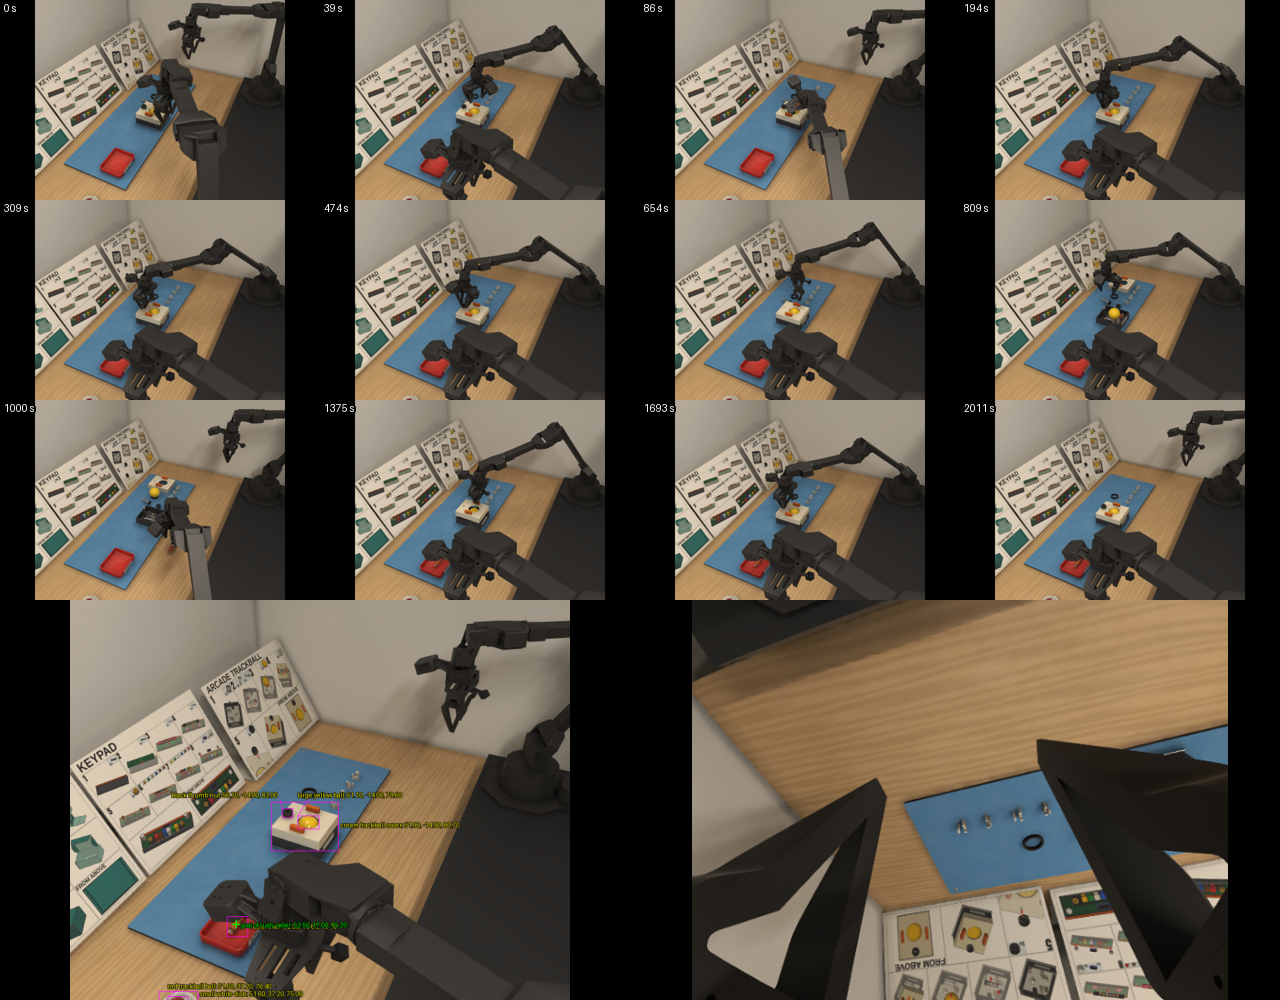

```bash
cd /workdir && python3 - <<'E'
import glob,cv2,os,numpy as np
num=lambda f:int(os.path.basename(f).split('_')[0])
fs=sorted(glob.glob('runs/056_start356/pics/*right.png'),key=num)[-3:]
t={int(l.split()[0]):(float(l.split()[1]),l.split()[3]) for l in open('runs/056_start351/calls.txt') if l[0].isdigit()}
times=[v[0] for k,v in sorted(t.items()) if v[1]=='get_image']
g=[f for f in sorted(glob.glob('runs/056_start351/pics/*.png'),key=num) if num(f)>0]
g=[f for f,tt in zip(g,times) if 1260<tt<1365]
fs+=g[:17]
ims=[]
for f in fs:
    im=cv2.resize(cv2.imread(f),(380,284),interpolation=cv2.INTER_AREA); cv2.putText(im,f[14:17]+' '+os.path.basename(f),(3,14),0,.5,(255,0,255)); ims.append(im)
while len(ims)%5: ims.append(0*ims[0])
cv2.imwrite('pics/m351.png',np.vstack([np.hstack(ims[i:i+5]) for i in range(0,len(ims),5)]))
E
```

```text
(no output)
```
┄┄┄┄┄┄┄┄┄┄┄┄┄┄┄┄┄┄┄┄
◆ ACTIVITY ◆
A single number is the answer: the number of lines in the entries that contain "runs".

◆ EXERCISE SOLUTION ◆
3